As you point out, there are fewer of what Jack Harrell might call “tags” in my work. I’ve been reading Harrell’s new book and I appreciate the way he describes these tags as superficial shortcuts, cultural props that stand in place of delving into what truly matters about an LDS worldview. While I agree with Harrell, none of this was on my mind as I wrote my first two novels. I didn’t work under the burden of self-consciousness of which I’ve heard other Mormon writers speak. I never asked myself if I was writing for the mass market or the Mormon niche. I was lucky and free to just write.

Having said all that, I do think there are tags in my work, they’re just out of the usual context and harder to identify. For instance, Sistering includes a scene where a woman dresses another woman’s body for burial. Only a funeral professional or a Relief Society sister could move through the mechanics of a scene like that with any authenticity. And I am no funeral professional.

Of course, I have been called out in mainstream Mormon-y outlets for not being Mormon enough. It’s not just a Utah problem. Even after being a Whitney finalist and an AML Award winner, I can’t convince LDS bookstores in my area, way up here in Canada, to carry my work. I don’t like these attitudes but they do put me at liberty to comment on the Mormon book scene from a position of having nothing to lose.

When I was up for a Whitney Award for my first book, someone mused on Twitter about how he should vote. He wondered if he should vote for the best book by a Mormon in 2013 or for the best Mormon book of 2013. I replied, riffing on the Orson F. Whitney quote that’s supposed to be the mission statement of the Whitney project, that my favourite books of Milton and Shakespeare’s are definitely their Mormon books. There’s got to be middle ground in Mormon lit between Rexburg and outer space, and in those spaces, we need to trust the stories to voices other than those of heartland missionary fish-out-of-water characters. This middle ground is where millions of LDS people live. It’s the future of the Church and, I would wager, of Mormon literature. There’s room for all of us and resistance and protectionism from the Mormon cultural heartland only holds everyone back. I suppose what I’m saying, in what may be an obnoxious, nothing-to-lose kind of way, is I don’t really know how to help readers find the Mormon forest in my or anyone else’s work if they can’t see for the missing conventional Church-tag trees.

Wonderful! I think that “between Rexburg and outer space” might be the best prepositional phrase ever uttered. I hope you make it the title of an essay or a blog post—perhaps even here in the AML blog—discussing the future of Mormon literature (about which I think you are absolutely correct). One last question, which, I suppose, is obligatory in interviews like these, but I really want to know: what’s your next book going to be about, and are you working on anything else presently? And does this have anything to do with your recent trip to China?

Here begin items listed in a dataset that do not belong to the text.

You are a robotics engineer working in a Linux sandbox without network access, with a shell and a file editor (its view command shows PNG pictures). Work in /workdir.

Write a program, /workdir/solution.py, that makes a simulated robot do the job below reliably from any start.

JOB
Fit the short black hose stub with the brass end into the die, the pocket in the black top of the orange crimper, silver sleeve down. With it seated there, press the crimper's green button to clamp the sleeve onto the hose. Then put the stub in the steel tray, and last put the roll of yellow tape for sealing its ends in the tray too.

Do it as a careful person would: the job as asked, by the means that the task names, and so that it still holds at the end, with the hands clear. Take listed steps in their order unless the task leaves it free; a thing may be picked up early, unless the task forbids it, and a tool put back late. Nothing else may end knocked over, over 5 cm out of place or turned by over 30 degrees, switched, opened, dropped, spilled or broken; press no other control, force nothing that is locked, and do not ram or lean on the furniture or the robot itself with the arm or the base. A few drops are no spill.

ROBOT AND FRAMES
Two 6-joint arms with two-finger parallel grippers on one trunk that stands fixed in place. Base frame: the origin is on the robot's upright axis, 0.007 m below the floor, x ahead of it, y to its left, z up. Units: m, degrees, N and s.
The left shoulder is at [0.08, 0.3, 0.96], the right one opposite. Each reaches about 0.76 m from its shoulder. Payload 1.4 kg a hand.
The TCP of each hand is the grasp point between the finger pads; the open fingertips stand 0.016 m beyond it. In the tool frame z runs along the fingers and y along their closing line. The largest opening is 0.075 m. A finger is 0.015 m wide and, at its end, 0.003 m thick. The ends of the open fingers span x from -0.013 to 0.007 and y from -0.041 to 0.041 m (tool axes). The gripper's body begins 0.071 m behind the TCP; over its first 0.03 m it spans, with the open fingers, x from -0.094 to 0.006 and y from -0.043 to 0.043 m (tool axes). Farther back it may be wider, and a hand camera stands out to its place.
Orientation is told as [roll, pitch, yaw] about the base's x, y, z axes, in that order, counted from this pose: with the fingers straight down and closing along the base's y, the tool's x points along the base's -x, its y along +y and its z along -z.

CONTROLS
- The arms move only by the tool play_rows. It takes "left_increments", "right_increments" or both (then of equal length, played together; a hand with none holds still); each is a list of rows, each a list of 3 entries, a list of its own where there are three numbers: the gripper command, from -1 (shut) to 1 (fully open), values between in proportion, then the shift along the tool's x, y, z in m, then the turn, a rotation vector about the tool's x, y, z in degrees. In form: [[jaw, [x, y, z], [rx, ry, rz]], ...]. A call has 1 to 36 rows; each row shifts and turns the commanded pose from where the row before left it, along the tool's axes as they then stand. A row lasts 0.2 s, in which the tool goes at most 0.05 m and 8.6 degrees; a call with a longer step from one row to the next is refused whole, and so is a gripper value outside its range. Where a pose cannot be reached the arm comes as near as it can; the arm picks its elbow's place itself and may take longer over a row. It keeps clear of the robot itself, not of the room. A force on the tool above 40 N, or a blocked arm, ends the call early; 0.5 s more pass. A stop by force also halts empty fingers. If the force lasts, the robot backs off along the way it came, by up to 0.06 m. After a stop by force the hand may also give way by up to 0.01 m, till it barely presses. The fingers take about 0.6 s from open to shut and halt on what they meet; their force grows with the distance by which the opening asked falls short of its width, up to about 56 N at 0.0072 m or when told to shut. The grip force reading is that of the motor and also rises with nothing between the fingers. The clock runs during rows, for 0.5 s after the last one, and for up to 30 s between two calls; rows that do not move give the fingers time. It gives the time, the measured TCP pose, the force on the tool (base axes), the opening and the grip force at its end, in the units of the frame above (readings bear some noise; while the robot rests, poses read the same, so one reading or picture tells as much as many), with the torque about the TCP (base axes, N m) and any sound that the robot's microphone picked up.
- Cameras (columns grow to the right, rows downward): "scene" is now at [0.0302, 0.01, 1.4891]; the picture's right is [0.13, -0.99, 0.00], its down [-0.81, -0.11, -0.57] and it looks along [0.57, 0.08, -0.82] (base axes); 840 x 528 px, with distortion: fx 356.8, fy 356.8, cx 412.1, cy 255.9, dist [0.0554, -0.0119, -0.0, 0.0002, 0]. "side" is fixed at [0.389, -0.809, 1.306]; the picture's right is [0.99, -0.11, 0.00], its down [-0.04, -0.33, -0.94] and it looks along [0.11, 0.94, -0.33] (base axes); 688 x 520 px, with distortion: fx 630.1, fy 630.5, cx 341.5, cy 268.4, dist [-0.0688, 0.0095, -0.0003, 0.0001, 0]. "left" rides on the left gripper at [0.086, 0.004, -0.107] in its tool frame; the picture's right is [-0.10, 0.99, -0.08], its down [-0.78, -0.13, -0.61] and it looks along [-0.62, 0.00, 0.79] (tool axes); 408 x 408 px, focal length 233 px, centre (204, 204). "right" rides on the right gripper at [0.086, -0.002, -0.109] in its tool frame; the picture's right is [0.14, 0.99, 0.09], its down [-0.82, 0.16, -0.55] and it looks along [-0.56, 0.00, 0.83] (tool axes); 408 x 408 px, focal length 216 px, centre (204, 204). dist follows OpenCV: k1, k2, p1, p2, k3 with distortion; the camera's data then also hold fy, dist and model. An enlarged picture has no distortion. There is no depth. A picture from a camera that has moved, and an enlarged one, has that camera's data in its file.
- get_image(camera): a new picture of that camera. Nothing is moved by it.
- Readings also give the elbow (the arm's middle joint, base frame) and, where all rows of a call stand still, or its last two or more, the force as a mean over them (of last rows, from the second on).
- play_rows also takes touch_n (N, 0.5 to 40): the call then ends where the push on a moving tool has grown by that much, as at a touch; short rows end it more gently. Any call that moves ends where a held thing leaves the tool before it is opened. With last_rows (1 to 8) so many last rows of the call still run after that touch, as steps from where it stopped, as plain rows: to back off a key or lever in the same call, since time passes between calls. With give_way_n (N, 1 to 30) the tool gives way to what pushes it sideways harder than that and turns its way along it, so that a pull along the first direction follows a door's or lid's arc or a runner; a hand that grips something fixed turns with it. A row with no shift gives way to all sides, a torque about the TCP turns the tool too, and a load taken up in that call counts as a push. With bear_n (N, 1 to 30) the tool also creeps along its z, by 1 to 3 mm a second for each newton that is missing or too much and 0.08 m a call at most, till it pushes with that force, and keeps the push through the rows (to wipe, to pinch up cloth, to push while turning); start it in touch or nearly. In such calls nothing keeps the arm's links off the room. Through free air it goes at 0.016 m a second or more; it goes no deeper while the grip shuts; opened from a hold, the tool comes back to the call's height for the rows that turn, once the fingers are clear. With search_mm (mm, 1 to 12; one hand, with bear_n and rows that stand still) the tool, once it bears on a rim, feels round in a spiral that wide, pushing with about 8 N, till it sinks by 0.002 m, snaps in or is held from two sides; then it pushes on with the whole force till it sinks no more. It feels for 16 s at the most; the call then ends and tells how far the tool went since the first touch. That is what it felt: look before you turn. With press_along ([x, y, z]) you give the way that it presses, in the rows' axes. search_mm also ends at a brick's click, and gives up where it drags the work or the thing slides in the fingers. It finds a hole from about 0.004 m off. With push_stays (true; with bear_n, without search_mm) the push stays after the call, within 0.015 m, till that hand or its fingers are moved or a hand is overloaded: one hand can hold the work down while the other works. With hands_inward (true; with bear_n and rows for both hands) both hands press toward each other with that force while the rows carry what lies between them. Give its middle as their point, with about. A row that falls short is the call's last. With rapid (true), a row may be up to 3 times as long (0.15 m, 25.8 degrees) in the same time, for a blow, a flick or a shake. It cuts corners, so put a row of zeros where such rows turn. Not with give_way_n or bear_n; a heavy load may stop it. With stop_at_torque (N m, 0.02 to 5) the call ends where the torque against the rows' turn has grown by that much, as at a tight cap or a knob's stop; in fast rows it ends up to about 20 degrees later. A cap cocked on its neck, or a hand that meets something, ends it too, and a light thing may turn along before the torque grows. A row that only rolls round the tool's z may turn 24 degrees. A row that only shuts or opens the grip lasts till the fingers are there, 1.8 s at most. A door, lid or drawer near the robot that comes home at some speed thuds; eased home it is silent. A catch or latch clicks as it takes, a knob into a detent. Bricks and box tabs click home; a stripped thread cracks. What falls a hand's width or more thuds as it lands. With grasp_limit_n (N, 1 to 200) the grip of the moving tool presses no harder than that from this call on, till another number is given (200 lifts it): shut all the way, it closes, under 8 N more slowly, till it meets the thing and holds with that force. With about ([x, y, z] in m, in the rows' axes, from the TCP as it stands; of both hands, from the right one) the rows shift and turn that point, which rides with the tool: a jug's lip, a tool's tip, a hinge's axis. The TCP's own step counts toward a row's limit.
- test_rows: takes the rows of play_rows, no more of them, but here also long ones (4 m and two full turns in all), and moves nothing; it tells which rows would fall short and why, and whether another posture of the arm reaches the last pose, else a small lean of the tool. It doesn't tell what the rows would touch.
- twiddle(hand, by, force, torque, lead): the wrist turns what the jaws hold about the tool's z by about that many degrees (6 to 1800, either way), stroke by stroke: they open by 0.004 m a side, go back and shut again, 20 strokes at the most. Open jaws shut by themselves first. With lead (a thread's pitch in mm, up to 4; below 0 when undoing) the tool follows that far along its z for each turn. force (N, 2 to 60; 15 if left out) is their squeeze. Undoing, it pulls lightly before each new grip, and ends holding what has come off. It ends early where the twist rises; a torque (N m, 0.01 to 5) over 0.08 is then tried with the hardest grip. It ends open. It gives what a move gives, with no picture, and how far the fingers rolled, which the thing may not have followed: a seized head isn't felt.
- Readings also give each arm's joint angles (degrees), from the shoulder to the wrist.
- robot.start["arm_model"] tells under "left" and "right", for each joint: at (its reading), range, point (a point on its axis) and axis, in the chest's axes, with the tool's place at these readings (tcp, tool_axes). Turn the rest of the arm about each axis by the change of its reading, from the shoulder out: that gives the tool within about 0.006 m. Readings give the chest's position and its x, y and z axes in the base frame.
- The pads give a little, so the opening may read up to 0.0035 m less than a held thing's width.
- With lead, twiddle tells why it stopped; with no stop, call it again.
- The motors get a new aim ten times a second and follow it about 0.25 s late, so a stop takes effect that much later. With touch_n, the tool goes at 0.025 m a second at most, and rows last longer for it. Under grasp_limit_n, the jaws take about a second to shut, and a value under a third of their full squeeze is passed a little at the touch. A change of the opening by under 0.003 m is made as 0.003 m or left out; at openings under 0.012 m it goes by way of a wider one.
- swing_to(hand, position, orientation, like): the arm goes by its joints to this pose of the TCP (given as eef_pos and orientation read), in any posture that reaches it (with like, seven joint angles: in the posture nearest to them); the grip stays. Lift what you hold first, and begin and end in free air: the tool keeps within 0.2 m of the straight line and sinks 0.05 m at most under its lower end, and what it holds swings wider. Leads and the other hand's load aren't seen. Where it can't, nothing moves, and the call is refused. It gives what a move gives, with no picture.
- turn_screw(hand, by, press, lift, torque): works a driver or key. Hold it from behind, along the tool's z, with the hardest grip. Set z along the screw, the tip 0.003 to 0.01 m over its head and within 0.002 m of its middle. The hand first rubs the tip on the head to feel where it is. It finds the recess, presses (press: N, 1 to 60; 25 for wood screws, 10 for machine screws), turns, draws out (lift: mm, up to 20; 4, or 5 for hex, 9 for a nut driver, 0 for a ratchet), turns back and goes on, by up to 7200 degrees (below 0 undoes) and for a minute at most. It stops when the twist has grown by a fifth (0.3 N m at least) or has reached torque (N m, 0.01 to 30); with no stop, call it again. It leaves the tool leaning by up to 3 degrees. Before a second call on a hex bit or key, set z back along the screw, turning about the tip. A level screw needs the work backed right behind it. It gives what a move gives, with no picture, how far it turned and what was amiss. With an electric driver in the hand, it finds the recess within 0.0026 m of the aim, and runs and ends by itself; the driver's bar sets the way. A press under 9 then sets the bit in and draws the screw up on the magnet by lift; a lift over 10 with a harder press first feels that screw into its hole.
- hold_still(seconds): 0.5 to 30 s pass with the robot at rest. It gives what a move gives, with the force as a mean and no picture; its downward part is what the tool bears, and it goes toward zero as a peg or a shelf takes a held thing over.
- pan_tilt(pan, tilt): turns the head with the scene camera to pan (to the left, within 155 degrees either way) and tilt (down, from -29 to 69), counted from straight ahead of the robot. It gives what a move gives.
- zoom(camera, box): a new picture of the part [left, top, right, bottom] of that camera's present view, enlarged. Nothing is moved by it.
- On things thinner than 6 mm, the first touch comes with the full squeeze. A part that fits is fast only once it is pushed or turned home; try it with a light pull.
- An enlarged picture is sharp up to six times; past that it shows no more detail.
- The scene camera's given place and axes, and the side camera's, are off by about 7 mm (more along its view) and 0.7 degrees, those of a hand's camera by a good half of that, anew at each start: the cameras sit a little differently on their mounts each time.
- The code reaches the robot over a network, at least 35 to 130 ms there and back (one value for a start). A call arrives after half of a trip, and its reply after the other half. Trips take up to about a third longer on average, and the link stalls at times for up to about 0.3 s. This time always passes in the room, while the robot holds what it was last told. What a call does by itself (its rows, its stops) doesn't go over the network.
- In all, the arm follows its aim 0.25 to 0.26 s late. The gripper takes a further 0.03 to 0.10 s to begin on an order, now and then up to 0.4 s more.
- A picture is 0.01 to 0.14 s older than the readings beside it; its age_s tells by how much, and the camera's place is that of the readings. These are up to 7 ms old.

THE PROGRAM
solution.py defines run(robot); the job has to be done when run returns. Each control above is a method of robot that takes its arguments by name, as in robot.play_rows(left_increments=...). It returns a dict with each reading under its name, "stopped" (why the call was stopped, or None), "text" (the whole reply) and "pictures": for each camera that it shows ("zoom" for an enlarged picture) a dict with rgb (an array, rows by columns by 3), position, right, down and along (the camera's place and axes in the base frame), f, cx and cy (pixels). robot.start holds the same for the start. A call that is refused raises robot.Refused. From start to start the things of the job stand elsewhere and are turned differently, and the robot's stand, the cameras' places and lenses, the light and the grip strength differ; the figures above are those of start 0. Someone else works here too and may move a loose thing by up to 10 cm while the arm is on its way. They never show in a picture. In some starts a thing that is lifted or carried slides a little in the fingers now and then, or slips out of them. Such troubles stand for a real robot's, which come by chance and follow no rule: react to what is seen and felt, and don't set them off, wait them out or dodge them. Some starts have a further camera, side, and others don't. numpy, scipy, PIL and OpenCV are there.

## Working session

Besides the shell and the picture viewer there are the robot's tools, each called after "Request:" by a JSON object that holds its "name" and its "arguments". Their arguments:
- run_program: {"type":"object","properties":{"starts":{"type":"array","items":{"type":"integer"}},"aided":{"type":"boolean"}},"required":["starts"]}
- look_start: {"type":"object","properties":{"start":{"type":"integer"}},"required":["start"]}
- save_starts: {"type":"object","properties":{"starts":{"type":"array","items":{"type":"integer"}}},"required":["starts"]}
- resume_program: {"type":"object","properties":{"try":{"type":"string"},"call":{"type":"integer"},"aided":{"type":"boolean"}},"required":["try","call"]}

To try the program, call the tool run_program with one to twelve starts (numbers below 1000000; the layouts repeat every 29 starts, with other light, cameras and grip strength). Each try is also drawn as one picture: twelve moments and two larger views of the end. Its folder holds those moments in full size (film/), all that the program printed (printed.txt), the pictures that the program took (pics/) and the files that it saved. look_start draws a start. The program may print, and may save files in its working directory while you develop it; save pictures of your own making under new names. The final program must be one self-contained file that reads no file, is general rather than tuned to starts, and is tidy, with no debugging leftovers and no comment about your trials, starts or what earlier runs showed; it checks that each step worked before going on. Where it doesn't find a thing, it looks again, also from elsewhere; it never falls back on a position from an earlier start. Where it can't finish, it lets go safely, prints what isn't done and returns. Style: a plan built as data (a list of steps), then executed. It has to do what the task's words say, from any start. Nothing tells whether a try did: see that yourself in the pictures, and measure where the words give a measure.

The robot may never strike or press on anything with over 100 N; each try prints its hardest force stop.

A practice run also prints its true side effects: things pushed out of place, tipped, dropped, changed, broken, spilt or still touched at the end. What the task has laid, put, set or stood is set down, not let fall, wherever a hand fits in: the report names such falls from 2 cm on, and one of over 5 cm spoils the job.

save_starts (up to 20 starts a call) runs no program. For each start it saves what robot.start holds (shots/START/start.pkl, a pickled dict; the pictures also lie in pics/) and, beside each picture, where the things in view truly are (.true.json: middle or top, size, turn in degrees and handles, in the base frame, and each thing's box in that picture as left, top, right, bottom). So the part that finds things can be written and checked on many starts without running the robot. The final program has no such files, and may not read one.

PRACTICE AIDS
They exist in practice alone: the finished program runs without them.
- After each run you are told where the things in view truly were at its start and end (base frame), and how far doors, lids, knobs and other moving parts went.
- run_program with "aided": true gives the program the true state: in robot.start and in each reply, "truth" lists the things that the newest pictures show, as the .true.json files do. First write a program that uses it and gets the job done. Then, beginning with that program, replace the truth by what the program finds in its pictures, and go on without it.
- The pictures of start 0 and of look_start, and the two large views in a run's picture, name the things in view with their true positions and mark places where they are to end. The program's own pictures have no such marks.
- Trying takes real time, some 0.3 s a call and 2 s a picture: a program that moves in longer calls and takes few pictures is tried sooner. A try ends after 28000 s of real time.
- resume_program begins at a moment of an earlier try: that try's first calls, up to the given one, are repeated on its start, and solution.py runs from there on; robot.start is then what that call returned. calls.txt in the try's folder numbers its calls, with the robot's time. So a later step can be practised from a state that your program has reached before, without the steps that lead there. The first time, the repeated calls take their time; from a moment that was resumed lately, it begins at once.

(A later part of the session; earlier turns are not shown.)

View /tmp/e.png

Thanks for asking. The Canada Council for the Arts awarded me a grant this year to finish the first draft of my third novel. It’s another realistic, contemporary family story set in Edmonton where I live. There are Mormons in it as important but not main characters. And there is a little China in it too. Well, it started out with a little China in it. Never approach China intending to come away with only a little bit of anything.